The National Gallery in London is the latest UK institution to remove the Sackler name from its walls. Room 34, which houses works by 17th- and 18th-century British artists, has been called the Sackler Room since 1992, but a sign bearing the family name was removed last week according to the Sunday Times. A scene in the James Bond film Skyfall (2012) shows the British spy with the gadget supremo Q in front of JMW Turner’s painting The Fighting Temeraire (1839), which hangs in Room 34.
The National Gallery and the Dr Mortimer and Theresa Sackler Foundation—the family’s UK charity—say in a statement that they had “jointly agreed that after 30 years the naming of Room 34 as the Sackler Gallery should come to an end”. A National Gallery spokeswoman adds that it is grateful for the “support it has received from the foundation to undertake its educational and collection-related programmes”.
The Sackler name has become indelibly linked to the global opioid epidemic that some members of the family profited enormously from and are accused of fuelling via their company Purdue Pharma.
In March, the British Museum and the Raymond and Beverly Sackler Foundation jointly announced that the Sackler name will be removed from spaces and programmes including one of the museum’s Mesopotamian artefacts, its Clore Centre conference complex and any endowments bearing the couple’s name.
In recent months Tate, the Serpentine Galleries and the Metropolitan Museum of Art in New York have all removed the family’s name from galleries and buildings. In 2019, following a protest by Prescription Addiction Intervention Now (Pain), a group founded by the artist and opioid addiction survivor Nan Goldin, the Musée du Louvre removed any mention of the Sackler name from its galleries.
The last major UK museum to retain the Sackler family name on its building is the Victoria and Albert Museum in London (V&A) (The Sackler Courtyard). Theresa Sackler was a trustee of the museum from 2011 to 2019. According to a V&A spokeswoman: "The Mortimer and Theresa Sackler Foundation, and the Sackler Trust, are no longer giving funds to cultural institutions, and on the 14 April they announced their intention to ‘work constructively with any institution that wishes to reassess its naming obligations to our family’."
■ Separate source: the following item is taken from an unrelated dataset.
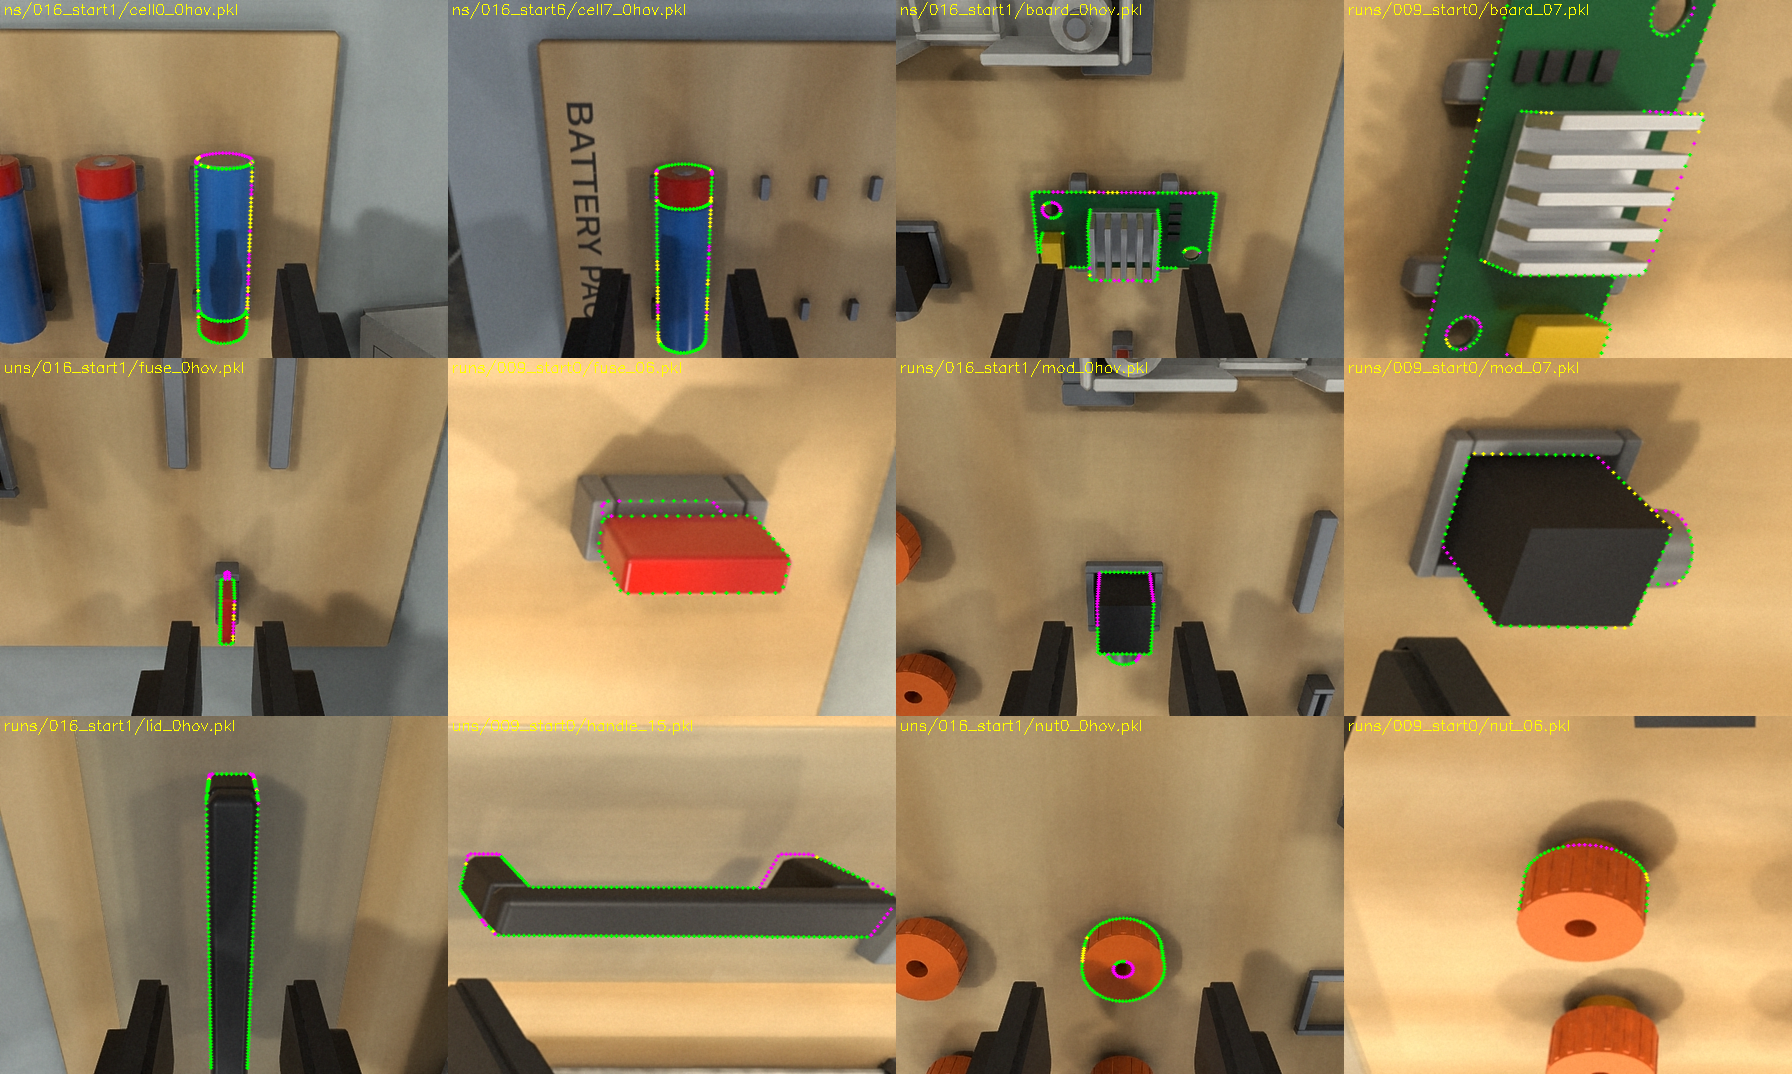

She adds: "The removal of names of historic donors is not currently the policy of the V&A, but we have taken note of this statement and will reflect on it. Our trustees keep these questions under regular review."
In March, a $6bn legal settlement was reached between the Sackler-owned firm Purdue Pharma and a consortium of US states that would resolve the barrage of civil lawsuits filed against the family for its role in the opioid crisis (the Sacklers deny wrongdoing). The terms of the new settlement would allow museums that have taken Sackler money to remove the family name from physical facilities, programmes, scholarships and endowments without penalty, provided that they give 45 days' confidential notice and do not "disparage the Sacklers".
UPDATE (10 May): The Guggenheim museum in New York has also removed the Sackler name. A spokeswoman says: "The Guggenheim and the Mortimer D. Sackler family have agreed to rename the arts education center. We believe this decision is in the best interest of the museum and the vital work it does."